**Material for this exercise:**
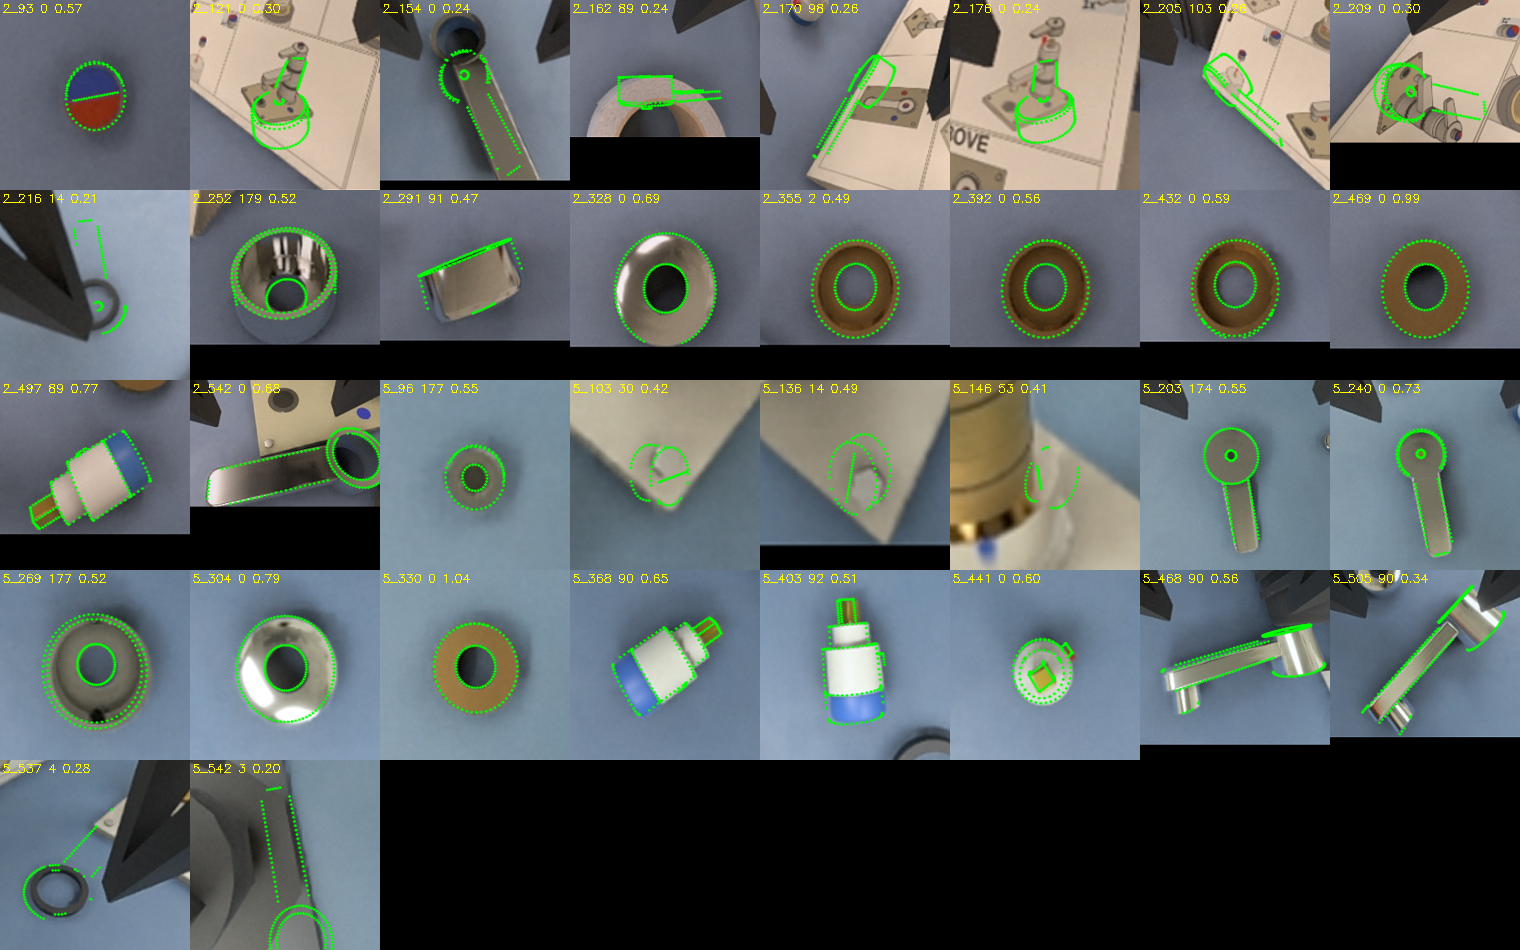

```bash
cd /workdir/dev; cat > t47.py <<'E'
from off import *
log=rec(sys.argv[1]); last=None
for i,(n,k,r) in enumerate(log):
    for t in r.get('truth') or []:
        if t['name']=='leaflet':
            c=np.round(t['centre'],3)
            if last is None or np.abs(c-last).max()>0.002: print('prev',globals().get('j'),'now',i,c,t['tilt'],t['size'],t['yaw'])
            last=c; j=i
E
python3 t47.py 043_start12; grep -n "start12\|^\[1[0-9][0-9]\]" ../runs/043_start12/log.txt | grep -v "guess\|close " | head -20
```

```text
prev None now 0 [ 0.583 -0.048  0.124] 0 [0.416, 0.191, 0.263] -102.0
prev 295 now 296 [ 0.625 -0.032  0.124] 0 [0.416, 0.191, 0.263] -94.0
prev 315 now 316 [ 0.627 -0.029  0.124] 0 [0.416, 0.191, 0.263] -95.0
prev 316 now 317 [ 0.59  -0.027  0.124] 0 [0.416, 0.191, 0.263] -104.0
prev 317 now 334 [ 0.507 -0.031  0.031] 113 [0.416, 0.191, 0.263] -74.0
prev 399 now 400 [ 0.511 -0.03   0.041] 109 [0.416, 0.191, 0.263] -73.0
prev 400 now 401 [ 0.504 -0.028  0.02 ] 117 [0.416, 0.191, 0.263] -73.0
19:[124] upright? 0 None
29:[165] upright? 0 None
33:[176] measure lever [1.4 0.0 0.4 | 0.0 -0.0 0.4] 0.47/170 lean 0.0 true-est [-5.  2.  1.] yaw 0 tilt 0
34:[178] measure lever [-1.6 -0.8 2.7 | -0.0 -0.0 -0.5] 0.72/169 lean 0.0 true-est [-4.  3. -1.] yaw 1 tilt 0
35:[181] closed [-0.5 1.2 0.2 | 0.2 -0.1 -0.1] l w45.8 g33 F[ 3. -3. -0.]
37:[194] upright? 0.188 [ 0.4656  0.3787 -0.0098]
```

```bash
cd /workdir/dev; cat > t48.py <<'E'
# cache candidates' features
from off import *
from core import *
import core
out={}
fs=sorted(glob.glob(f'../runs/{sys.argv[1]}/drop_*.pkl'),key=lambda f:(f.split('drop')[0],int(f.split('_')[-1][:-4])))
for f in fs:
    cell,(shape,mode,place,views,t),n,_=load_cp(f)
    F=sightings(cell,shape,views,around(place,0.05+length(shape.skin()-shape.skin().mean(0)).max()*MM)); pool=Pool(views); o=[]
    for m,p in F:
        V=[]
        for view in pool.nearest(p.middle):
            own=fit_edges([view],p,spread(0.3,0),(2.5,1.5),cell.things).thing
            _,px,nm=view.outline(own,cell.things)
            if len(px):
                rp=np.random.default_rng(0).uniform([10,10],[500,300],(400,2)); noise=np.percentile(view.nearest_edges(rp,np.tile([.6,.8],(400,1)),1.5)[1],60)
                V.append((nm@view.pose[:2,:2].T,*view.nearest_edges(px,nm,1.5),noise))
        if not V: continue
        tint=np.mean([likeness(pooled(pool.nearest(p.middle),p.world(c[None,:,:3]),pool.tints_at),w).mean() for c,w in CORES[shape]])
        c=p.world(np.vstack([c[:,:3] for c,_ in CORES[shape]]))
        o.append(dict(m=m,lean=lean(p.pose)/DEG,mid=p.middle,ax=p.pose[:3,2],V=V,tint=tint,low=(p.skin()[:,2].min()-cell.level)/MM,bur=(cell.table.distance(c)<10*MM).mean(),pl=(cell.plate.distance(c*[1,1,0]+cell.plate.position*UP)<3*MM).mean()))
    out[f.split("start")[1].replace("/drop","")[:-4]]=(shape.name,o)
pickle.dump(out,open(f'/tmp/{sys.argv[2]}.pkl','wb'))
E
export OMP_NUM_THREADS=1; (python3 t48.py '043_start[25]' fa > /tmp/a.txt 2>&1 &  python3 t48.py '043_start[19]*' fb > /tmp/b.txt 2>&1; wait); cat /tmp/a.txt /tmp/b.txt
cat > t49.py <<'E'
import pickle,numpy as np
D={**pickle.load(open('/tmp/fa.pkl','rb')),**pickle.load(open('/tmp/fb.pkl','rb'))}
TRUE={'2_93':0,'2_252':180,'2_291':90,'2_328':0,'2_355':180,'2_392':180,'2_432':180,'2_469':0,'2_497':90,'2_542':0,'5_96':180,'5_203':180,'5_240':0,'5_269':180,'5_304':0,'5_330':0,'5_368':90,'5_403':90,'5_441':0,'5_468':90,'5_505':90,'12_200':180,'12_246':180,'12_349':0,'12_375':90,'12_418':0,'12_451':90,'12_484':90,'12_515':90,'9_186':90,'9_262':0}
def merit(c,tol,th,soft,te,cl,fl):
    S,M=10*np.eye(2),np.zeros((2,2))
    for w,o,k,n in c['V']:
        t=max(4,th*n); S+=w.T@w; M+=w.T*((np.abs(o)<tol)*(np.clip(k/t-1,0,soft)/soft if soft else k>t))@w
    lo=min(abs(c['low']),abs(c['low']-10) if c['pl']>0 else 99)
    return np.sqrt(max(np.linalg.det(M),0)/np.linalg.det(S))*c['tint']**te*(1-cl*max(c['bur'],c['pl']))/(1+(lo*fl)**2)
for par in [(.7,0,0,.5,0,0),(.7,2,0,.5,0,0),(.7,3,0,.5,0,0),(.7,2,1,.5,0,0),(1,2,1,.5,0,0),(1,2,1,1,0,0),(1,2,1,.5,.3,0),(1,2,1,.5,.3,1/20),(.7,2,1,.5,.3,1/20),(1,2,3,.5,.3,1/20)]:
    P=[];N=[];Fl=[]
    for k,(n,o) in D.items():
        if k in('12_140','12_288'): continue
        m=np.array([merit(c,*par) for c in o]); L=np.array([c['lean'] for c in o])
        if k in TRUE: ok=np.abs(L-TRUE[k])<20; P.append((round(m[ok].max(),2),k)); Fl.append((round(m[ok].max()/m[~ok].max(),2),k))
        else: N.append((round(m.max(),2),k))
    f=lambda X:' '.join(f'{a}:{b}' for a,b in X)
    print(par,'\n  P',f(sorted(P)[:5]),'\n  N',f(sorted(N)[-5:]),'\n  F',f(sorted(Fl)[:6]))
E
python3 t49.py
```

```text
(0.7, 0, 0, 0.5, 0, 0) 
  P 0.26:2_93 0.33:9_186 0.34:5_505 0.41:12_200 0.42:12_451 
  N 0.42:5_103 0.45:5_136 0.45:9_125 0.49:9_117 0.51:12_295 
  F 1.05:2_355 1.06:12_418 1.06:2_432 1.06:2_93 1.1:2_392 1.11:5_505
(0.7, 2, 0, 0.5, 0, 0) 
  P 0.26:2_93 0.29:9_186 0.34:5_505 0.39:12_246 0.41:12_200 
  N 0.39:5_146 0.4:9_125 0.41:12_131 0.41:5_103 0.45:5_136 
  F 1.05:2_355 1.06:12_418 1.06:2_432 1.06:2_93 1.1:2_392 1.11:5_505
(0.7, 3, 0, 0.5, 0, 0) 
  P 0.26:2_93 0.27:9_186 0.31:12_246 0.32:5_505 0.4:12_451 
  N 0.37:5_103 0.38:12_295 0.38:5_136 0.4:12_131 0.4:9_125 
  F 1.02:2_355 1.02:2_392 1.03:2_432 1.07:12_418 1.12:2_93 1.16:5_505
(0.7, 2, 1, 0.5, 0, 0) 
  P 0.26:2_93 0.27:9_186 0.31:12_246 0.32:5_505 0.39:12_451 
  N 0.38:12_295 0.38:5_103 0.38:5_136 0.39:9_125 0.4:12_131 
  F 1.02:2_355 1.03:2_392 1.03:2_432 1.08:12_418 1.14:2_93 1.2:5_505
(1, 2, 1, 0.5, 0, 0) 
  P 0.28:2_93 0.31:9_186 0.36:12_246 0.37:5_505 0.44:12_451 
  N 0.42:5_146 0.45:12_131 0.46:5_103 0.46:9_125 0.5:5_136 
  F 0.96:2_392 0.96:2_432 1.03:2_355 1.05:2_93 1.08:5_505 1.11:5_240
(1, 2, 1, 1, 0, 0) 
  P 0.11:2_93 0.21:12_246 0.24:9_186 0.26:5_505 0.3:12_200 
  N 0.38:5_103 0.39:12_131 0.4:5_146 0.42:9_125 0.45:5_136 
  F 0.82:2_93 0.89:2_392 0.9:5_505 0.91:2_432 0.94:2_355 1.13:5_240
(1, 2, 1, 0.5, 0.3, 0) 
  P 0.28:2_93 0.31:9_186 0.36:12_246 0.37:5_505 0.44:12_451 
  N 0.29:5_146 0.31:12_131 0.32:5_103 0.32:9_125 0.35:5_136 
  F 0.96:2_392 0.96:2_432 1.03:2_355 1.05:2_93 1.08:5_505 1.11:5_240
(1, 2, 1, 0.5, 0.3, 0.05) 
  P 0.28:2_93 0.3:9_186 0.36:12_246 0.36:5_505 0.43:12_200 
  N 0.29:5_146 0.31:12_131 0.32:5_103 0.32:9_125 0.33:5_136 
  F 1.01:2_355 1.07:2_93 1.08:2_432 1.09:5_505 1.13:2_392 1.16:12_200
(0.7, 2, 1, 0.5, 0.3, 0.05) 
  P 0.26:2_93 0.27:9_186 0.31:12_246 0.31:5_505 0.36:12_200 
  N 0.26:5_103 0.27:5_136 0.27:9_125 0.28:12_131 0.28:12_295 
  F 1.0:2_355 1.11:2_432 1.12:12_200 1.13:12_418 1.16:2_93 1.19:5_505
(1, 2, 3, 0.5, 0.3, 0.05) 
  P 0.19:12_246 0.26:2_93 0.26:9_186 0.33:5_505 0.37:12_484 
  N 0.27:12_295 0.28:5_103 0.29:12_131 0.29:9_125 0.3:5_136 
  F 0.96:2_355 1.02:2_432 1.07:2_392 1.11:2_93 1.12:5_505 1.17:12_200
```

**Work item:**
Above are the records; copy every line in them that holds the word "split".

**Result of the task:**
fs=sorted(glob.glob(f'../runs/{sys.argv[1]}/drop_*.pkl'),key=lambda f:(f.split('drop')[0],int(f.split('_')[-1][:-4])))
    out[f.split("start")[1].replace("/drop","")[:-4]]=(shape.name,o)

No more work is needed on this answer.